Composition (Objects)

Compositional objects are wholes instantiated by collections of parts. If an ontology wishes to permit the inclusion of compositional objects it must define which collections of objects are to be considered parts composing a whole. Mereology, the study of relationships between parts and their wholes, provides specifications on how parts must relate to one another in order to compose a whole.

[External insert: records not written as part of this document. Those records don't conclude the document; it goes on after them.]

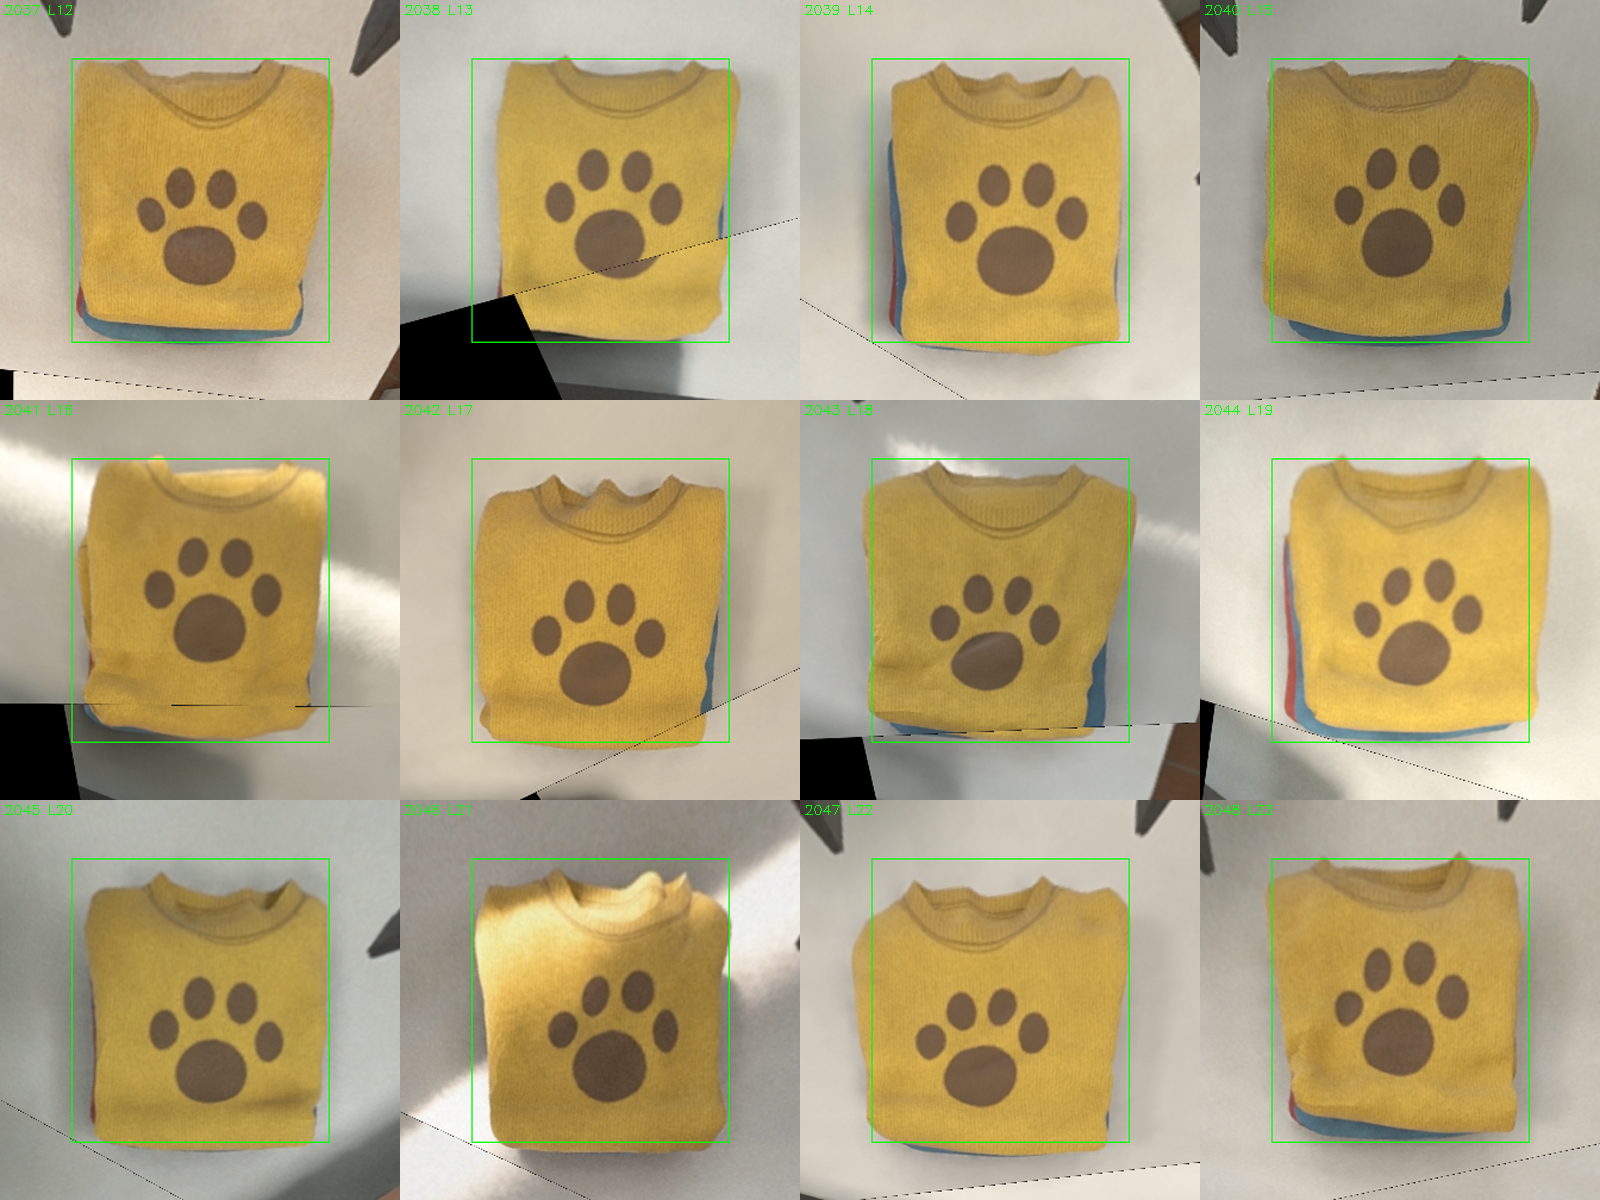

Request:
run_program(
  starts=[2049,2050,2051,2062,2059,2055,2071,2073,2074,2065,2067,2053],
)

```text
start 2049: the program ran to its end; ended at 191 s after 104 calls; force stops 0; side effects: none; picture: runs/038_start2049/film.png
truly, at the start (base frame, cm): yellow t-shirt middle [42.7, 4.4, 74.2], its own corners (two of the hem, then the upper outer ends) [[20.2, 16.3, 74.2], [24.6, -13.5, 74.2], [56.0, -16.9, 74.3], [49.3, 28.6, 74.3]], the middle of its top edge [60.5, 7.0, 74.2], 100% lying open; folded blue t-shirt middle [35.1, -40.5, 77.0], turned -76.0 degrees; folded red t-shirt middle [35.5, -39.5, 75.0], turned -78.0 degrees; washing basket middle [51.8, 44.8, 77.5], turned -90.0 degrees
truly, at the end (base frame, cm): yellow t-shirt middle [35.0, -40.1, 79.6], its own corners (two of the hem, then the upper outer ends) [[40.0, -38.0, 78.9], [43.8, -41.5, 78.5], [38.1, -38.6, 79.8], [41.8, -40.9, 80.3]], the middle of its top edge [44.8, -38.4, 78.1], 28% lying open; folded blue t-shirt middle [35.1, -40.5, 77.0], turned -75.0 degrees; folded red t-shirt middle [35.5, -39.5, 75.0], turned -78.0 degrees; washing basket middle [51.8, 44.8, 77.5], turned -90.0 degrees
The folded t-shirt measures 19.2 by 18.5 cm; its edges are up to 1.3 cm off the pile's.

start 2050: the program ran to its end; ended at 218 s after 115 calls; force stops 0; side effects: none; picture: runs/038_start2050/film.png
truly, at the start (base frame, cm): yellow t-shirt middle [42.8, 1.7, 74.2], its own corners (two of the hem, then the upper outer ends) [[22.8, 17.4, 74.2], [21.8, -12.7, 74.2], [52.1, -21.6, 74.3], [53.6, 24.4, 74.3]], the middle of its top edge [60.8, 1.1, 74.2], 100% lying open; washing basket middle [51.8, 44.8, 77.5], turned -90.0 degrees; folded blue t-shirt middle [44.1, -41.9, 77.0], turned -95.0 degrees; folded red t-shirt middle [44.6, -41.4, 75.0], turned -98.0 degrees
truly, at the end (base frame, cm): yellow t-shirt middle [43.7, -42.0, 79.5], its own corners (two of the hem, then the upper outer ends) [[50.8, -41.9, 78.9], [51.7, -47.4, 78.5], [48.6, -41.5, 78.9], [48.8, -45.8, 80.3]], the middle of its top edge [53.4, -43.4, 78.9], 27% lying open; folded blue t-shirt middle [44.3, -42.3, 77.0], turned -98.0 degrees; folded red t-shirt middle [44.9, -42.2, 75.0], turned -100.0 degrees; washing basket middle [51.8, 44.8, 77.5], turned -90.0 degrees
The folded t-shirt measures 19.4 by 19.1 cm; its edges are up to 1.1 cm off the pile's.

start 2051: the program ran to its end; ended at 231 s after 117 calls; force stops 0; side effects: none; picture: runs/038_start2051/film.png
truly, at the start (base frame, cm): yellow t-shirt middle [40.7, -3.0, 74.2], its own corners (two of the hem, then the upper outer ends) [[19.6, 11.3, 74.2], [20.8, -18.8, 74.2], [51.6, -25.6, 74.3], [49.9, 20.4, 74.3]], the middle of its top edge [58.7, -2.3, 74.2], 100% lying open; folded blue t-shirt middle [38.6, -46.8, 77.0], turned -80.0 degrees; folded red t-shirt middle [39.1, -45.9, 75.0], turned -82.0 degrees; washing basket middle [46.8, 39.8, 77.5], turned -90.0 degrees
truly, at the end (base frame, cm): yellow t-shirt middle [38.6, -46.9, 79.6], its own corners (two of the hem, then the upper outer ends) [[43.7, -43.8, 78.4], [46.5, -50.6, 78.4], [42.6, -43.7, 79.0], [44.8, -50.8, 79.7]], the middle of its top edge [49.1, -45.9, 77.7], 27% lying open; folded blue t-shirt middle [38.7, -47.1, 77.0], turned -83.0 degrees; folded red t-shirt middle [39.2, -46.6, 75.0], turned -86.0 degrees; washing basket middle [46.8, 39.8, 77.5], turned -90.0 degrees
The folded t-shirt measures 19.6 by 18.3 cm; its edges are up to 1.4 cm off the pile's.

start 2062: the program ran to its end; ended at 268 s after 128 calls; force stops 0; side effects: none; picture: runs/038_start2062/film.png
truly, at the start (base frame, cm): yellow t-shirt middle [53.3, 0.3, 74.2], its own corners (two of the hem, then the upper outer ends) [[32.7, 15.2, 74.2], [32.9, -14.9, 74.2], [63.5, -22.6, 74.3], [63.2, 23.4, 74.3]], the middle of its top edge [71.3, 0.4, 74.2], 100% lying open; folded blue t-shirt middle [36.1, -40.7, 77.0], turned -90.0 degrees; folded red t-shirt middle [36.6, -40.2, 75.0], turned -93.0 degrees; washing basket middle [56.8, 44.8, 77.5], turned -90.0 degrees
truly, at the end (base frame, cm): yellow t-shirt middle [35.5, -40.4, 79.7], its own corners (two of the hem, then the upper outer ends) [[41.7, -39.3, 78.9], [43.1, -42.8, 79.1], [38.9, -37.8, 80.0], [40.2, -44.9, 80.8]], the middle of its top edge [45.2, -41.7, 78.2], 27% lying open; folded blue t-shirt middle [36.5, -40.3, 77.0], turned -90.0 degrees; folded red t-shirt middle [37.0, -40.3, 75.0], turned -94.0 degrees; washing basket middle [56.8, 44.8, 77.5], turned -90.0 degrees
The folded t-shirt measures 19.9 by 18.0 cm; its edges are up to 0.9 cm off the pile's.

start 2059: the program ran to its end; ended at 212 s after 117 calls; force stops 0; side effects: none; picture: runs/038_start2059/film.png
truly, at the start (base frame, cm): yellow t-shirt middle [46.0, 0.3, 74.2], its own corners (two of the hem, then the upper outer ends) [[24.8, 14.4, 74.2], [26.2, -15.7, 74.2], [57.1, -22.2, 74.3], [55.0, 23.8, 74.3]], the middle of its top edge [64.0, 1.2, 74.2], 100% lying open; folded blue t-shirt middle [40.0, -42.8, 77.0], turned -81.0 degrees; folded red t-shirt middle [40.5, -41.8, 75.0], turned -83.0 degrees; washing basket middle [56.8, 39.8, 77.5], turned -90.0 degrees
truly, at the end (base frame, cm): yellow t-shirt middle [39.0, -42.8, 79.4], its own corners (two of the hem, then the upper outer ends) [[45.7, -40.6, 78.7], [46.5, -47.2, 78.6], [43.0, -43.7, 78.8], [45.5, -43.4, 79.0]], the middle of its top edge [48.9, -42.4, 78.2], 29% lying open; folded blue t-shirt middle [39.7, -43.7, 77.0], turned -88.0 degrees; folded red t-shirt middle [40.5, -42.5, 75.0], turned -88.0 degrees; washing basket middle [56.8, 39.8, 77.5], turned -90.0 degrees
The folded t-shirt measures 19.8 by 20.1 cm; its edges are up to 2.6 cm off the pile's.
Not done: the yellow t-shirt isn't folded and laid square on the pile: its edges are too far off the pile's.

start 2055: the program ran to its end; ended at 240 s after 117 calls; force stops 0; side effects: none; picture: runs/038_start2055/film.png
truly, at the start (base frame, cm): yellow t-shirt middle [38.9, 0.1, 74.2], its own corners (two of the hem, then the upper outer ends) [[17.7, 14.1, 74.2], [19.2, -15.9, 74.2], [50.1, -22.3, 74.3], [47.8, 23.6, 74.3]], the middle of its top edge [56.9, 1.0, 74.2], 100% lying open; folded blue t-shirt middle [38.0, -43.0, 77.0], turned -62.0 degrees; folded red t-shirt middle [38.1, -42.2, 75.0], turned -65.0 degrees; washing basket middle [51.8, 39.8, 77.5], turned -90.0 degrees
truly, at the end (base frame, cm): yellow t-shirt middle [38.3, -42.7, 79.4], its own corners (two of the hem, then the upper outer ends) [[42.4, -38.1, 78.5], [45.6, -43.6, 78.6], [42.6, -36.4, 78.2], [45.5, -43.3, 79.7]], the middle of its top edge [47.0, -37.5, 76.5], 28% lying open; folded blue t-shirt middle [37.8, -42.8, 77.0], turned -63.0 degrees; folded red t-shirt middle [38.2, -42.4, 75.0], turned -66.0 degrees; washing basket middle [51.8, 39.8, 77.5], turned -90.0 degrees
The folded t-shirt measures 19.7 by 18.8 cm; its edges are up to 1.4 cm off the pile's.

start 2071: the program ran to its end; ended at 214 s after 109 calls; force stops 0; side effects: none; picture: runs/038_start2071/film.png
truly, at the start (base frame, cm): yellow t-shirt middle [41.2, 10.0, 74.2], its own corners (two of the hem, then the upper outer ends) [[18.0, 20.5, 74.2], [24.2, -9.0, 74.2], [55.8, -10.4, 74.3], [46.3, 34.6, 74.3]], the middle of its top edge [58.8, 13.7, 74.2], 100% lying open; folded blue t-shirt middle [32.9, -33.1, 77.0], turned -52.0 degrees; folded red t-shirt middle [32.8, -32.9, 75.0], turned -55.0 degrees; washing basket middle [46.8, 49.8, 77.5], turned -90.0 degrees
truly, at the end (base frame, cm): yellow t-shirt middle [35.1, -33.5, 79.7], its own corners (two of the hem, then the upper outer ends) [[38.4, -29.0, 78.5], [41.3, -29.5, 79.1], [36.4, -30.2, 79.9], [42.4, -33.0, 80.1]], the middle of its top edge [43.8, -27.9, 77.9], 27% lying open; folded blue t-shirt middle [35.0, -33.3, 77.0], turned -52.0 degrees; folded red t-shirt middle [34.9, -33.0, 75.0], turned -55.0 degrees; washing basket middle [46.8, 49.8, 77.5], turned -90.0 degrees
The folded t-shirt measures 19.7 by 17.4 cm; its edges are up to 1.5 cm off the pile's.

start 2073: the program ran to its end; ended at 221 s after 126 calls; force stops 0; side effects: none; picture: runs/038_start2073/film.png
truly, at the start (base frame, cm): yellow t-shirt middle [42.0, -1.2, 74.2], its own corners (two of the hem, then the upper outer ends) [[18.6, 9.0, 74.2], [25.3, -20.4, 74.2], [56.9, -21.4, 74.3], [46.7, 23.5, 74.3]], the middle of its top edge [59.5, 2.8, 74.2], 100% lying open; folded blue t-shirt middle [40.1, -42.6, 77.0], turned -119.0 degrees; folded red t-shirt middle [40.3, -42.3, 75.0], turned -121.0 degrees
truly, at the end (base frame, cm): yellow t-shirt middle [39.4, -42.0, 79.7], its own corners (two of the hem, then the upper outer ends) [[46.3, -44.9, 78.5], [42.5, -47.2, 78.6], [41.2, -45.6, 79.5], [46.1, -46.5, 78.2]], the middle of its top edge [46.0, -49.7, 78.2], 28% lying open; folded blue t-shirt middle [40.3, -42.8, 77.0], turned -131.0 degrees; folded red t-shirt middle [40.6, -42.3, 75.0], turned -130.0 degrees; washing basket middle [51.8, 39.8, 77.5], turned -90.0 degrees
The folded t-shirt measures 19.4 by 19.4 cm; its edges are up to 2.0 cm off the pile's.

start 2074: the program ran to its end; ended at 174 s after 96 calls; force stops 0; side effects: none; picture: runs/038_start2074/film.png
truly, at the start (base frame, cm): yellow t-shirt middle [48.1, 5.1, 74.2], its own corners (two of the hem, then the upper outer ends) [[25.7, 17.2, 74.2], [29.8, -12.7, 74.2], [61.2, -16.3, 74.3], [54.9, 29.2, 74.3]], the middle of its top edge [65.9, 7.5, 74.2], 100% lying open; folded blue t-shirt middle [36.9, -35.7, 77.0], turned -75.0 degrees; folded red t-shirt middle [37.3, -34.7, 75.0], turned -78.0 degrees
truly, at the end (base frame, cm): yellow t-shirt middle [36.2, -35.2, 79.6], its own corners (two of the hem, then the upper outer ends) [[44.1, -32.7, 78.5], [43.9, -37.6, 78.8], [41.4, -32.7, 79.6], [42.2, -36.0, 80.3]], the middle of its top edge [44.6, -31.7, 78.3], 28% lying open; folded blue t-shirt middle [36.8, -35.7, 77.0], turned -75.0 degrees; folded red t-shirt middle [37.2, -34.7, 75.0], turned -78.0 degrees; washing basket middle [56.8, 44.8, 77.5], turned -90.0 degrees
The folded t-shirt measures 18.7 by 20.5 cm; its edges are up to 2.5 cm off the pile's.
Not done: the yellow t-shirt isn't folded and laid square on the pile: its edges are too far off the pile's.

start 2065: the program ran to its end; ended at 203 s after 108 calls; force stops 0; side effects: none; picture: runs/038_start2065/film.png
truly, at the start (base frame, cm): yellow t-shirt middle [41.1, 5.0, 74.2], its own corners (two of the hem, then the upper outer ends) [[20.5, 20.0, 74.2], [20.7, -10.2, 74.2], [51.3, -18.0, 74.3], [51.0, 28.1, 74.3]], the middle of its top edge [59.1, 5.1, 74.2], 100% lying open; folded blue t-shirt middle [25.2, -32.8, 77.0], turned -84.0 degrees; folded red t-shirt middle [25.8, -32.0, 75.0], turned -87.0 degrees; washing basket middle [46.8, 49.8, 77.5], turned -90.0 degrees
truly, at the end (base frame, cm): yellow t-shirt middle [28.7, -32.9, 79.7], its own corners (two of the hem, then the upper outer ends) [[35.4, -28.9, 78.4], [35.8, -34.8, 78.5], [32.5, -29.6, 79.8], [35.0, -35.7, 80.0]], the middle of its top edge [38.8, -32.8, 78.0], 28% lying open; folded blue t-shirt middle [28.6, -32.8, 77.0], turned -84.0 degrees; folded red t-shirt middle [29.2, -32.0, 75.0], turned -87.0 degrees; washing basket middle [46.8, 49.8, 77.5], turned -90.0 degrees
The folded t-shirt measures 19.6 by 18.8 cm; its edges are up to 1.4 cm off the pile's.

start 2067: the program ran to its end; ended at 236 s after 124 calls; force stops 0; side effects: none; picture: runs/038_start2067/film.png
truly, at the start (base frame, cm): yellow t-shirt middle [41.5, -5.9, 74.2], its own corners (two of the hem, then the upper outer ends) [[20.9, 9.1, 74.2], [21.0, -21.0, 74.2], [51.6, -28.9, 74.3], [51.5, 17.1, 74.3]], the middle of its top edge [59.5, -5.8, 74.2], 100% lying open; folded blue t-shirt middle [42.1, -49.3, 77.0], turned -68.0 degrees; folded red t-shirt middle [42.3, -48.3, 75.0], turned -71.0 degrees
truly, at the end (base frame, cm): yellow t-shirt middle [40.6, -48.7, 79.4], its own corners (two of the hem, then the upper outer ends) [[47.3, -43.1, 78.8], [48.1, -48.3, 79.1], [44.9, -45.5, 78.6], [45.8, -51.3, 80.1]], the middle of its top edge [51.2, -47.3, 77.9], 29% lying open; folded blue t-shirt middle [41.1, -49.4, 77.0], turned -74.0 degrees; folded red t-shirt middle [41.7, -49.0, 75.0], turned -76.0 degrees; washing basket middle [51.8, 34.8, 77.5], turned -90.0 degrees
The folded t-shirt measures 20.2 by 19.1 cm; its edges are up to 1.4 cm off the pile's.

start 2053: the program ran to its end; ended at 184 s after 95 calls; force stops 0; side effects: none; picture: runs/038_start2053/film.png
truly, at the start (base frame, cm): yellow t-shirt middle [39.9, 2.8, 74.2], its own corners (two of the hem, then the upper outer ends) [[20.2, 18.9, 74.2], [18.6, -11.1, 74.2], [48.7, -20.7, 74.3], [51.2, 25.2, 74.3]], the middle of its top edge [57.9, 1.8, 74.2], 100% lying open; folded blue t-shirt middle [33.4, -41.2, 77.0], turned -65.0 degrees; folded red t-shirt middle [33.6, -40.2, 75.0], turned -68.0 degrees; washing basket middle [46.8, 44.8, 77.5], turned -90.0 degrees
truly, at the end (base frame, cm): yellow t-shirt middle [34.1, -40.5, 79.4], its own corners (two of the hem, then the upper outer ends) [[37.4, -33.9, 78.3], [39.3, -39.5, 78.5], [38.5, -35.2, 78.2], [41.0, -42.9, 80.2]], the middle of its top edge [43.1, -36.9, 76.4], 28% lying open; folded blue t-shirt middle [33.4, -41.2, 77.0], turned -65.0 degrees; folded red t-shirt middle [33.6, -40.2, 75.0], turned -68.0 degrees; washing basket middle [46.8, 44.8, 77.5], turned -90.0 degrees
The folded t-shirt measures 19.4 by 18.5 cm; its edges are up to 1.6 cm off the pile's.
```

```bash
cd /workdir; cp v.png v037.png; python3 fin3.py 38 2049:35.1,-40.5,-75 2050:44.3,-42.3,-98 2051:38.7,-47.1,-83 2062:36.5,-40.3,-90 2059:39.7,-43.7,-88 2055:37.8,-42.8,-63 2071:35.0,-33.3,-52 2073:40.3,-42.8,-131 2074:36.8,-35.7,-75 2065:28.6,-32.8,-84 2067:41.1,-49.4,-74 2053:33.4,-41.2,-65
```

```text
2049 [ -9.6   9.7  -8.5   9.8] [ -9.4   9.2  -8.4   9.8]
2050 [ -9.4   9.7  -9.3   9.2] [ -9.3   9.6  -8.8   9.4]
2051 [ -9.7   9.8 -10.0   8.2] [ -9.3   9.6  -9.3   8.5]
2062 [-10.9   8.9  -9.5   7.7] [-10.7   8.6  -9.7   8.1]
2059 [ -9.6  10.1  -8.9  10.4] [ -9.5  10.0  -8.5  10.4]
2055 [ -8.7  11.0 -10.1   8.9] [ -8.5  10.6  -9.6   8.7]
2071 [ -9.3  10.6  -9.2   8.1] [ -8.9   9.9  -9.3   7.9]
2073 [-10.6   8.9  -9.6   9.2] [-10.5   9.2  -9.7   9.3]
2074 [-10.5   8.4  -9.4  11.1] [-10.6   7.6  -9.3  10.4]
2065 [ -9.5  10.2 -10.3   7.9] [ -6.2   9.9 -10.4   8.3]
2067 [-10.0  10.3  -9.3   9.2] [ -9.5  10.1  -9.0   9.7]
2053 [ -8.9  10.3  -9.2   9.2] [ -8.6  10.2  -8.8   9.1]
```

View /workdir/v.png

ontology mereology compositional

1. Mereology of Material Objects

Ontological disputes do not revolve around what particular matter is present; rather, the center of disputation is what objects can be said to be instantiated by a given collection of matter. The token objects posited by a given ontology may be classified as instances of one or more distinct object types. As the types of objects accepted proliferate, so do the possible tokens that a given collection of matter can be said to instantiate. This creates variations in size between ontologies, which serve as an arena for disputes among philosophers. The ontologies of present concern are those that include compositional objects among posited types. Compositional objects are objects made of a collection of one or more parts . These objects seem to be included in any intuitively constructed ontology as objects ordinarily encountered are doubtless composed of parts. For example, any ontology that affirms the existence of tables, rabbits, or rocks necessarily commits to the inclusion of some compositional objects. The specification of ‘some’ compositional objects foretells the point of attack suffered by these theories. Clarification demands that these theories provide a means to account for which compositional objects are included and which are excluded. One may include tables and, presumably, chairs, but what about the composition of the table and surrounding chairs? What characteristics of a collection of parts determine that they form a whole?[1]

1.1. Mereological Nihilism

Mereological nihilism is an extreme eliminative position. Mereological nihilism denies that any objects actually instantiate the parthood relation appealed to in theoretical descriptions of mereology. If there are no relationships that count as parthood relationships, then there are no composite objects. One may initially seek to reject such a position by pointing to its counterintuitive conclusions. However, there are other mereological positions that prove equally counterintuitive and so a more substantial rebuttal is required. A principled rejection of mereological nihilism is put forward those committed to atomless gunk. A mereology is gunky if every part is itself a whole composed of further parts. There is no end to the decomposition of objects, no fundamental part or mereological atom. There is no place for the atoms posited by mereological nihilism in gunky ontologies. This causes a problem because if all that exists are atoms, but there is nothing like an atom that exists within an ontology, then nothing can be said to exist (Van Cleve, 2008). Noting the appeal of accepting that things do exist, one must reject mereological nihilism in order to maintain a gunky ontology. Not everyone will strive to maintain a gunky ontology and so mereological nihilism is still potentially a viable position.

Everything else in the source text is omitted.